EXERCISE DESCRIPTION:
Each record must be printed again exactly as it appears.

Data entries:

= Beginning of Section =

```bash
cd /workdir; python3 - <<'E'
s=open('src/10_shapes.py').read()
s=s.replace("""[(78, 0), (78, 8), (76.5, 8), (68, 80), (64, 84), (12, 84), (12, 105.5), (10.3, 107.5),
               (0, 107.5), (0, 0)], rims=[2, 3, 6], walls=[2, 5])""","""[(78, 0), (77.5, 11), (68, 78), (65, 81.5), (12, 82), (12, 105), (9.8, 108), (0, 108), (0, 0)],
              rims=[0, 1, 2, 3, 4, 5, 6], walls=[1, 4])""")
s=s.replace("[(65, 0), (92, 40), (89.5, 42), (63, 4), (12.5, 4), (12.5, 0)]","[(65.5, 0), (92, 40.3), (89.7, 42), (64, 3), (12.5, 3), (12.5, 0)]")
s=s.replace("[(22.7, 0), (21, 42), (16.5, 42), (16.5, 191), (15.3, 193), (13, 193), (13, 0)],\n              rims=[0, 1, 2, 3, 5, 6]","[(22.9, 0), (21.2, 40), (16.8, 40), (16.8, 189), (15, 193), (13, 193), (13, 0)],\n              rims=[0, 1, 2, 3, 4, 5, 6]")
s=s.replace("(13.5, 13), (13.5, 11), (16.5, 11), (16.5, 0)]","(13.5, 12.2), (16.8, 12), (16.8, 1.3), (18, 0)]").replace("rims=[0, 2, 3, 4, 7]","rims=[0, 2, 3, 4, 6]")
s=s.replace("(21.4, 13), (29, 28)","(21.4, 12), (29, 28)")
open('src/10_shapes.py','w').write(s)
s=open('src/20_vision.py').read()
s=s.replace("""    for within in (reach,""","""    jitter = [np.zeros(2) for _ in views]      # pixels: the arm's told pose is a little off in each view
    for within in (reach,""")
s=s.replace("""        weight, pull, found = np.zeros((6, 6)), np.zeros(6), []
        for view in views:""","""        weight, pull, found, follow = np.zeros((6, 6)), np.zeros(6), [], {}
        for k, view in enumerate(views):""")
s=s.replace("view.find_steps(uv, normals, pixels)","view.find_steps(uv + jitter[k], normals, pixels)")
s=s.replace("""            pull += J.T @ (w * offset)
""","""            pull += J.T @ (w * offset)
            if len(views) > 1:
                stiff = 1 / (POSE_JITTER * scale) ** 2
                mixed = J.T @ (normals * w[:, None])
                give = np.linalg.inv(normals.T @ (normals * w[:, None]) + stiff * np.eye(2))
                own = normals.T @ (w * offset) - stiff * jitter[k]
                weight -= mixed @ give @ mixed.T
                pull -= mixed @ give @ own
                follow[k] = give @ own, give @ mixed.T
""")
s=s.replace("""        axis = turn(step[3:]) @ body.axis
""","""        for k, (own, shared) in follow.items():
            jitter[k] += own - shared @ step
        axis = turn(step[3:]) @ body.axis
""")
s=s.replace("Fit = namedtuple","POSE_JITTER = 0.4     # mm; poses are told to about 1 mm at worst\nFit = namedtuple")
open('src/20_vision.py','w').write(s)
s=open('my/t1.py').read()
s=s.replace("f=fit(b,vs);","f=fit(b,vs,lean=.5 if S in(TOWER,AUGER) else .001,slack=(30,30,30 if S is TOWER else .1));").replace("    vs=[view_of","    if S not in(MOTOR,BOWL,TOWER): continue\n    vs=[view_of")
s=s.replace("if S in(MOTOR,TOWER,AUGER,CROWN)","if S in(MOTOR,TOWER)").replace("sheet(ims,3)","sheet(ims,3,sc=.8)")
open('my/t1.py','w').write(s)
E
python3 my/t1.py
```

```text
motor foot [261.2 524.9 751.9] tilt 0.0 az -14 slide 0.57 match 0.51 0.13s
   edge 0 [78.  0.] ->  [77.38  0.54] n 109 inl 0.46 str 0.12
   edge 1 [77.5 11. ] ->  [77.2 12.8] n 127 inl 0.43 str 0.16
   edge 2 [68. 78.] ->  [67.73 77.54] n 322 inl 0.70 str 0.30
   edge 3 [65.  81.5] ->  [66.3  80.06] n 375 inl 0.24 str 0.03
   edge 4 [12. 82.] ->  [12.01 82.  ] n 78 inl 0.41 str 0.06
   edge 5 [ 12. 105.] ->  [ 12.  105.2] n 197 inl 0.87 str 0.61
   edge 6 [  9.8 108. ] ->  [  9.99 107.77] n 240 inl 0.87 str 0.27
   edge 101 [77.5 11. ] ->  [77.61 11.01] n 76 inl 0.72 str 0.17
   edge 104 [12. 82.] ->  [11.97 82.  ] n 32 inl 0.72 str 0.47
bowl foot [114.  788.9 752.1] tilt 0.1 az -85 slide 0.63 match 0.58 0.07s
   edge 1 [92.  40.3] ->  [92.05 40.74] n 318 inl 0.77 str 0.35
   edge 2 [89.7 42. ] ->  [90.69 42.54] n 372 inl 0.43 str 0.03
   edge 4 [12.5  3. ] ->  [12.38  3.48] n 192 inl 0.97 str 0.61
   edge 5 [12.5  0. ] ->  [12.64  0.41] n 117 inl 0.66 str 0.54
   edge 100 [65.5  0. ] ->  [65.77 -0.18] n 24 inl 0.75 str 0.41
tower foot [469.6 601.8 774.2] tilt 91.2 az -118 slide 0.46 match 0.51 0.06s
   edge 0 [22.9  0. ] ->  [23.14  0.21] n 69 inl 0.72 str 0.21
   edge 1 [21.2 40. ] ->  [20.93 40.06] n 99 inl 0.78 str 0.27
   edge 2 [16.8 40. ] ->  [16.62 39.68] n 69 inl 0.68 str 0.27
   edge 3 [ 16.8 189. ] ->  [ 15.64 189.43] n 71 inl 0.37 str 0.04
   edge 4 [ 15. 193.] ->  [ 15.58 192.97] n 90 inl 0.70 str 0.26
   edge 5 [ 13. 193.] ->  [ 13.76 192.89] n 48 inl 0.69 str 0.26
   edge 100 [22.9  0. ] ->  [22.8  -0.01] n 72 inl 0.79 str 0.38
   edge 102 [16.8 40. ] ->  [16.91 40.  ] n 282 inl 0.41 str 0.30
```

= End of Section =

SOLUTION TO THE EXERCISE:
```bash
cd /workdir; python3 - <<'E'
s=open('src/10_shapes.py').read()
s=s.replace("""[(78, 0), (78, 8), (76.5, 8), (68, 80), (64, 84), (12, 84), (12, 105.5), (10.3, 107.5),
               (0, 107.5), (0, 0)], rims=[2, 3, 6], walls=[2, 5])""","""[(78, 0), (77.5, 11), (68, 78), (65, 81.5), (12, 82), (12, 105), (9.8, 108), (0, 108), (0, 0)],
              rims=[0, 1, 2, 3, 4, 5, 6], walls=[1, 4])""")
s=s.replace("[(65, 0), (92, 40), (89.5, 42), (63, 4), (12.5, 4), (12.5, 0)]","[(65.5, 0), (92, 40.3), (89.7, 42), (64, 3), (12.5, 3), (12.5, 0)]")
s=s.replace("[(22.7, 0), (21, 42), (16.5, 42), (16.5, 191), (15.3, 193), (13, 193), (13, 0)],\n              rims=[0, 1, 2, 3, 5, 6]","[(22.9, 0), (21.2, 40), (16.8, 40), (16.8, 189), (15, 193), (13, 193), (13, 0)],\n              rims=[0, 1, 2, 3, 4, 5, 6]")
s=s.replace("(13.5, 13), (13.5, 11), (16.5, 11), (16.5, 0)]","(13.5, 12.2), (16.8, 12), (16.8, 1.3), (18, 0)]").replace("rims=[0, 2, 3, 4, 7]","rims=[0, 2, 3, 4, 6]")
s=s.replace("(21.4, 13), (29, 28)","(21.4, 12), (29, 28)")
open('src/10_shapes.py','w').write(s)
s=open('src/20_vision.py').read()
s=s.replace("""    for within in (reach,""","""    jitter = [np.zeros(2) for _ in views]      # pixels: the arm's told pose is a little off in each view
    for within in (reach,""")
s=s.replace("""        weight, pull, found = np.zeros((6, 6)), np.zeros(6), []
        for view in views:""","""        weight, pull, found, follow = np.zeros((6, 6)), np.zeros(6), [], {}
        for k, view in enumerate(views):""")
s=s.replace("view.find_steps(uv, normals, pixels)","view.find_steps(uv + jitter[k], normals, pixels)")
s=s.replace("""            pull += J.T @ (w * offset)
""","""            pull += J.T @ (w * offset)
            if len(views) > 1:
                stiff = 1 / (POSE_JITTER * scale) ** 2
                mixed = J.T @ (normals * w[:, None])
                give = np.linalg.inv(normals.T @ (normals * w[:, None]) + stiff * np.eye(2))
                own = normals.T @ (w * offset) - stiff * jitter[k]
                weight -= mixed @ give @ mixed.T
                pull -= mixed @ give @ own
                follow[k] = give @ own, give @ mixed.T
""")
s=s.replace("""        axis = turn(step[3:]) @ body.axis
""","""        for k, (own, shared) in follow.items():
            jitter[k] += own - shared @ step
        axis = turn(step[3:]) @ body.axis
""")
s=s.replace("Fit = namedtuple","POSE_JITTER = 0.4     # mm; poses are told to about 1 mm at worst\nFit = namedtuple")
open('src/20_vision.py','w').write(s)
s=open('my/t1.py').read()
s=s.replace("f=fit(b,vs);","f=fit(b,vs,lean=.5 if S in(TOWER,AUGER) else .001,slack=(30,30,30 if S is TOWER else .1));").replace("    vs=[view_of","    if S not in(MOTOR,BOWL,TOWER): continue\n    vs=[view_of")
s=s.replace("if S in(MOTOR,TOWER,AUGER,CROWN)","if S in(MOTOR,TOWER)").replace("sheet(ims,3)","sheet(ims,3,sc=.8)")
open('my/t1.py','w').write(s)
E
python3 my/t1.py
```

```text
motor foot [261.2 524.9 751.9] tilt 0.0 az -14 slide 0.57 match 0.51 0.13s
   edge 0 [78.  0.] ->  [77.38  0.54] n 109 inl 0.46 str 0.12
   edge 1 [77.5 11. ] ->  [77.2 12.8] n 127 inl 0.43 str 0.16
   edge 2 [68. 78.] ->  [67.73 77.54] n 322 inl 0.70 str 0.30
   edge 3 [65.  81.5] ->  [66.3  80.06] n 375 inl 0.24 str 0.03
   edge 4 [12. 82.] ->  [12.01 82.  ] n 78 inl 0.41 str 0.06
   edge 5 [ 12. 105.] ->  [ 12.  105.2] n 197 inl 0.87 str 0.61
   edge 6 [  9.8 108. ] ->  [  9.99 107.77] n 240 inl 0.87 str 0.27
   edge 101 [77.5 11. ] ->  [77.61 11.01] n 76 inl 0.72 str 0.17
   edge 104 [12. 82.] ->  [11.97 82.  ] n 32 inl 0.72 str 0.47
bowl foot [114.  788.9 752.1] tilt 0.1 az -85 slide 0.63 match 0.58 0.07s
   edge 1 [92.  40.3] ->  [92.05 40.74] n 318 inl 0.77 str 0.35
   edge 2 [89.7 42. ] ->  [90.69 42.54] n 372 inl 0.43 str 0.03
   edge 4 [12.5  3. ] ->  [12.38  3.48] n 192 inl 0.97 str 0.61
   edge 5 [12.5  0. ] ->  [12.64  0.41] n 117 inl 0.66 str 0.54
   edge 100 [65.5  0. ] ->  [65.77 -0.18] n 24 inl 0.75 str 0.41
tower foot [469.6 601.8 774.2] tilt 91.2 az -118 slide 0.46 match 0.51 0.06s
   edge 0 [22.9  0. ] ->  [23.14  0.21] n 69 inl 0.72 str 0.21
   edge 1 [21.2 40. ] ->  [20.93 40.06] n 99 inl 0.78 str 0.27
   edge 2 [16.8 40. ] ->  [16.62 39.68] n 69 inl 0.68 str 0.27
   edge 3 [ 16.8 189. ] ->  [ 15.64 189.43] n 71 inl 0.37 str 0.04
   edge 4 [ 15. 193.] ->  [ 15.58 192.97] n 90 inl 0.70 str 0.26
   edge 5 [ 13. 193.] ->  [ 13.76 192.89] n 48 inl 0.69 str 0.26
   edge 100 [22.9  0. ] ->  [22.8  -0.01] n 72 inl 0.79 str 0.38
   edge 102 [16.8 40. ] ->  [16.91 40.  ] n 282 inl 0.41 str 0.30
```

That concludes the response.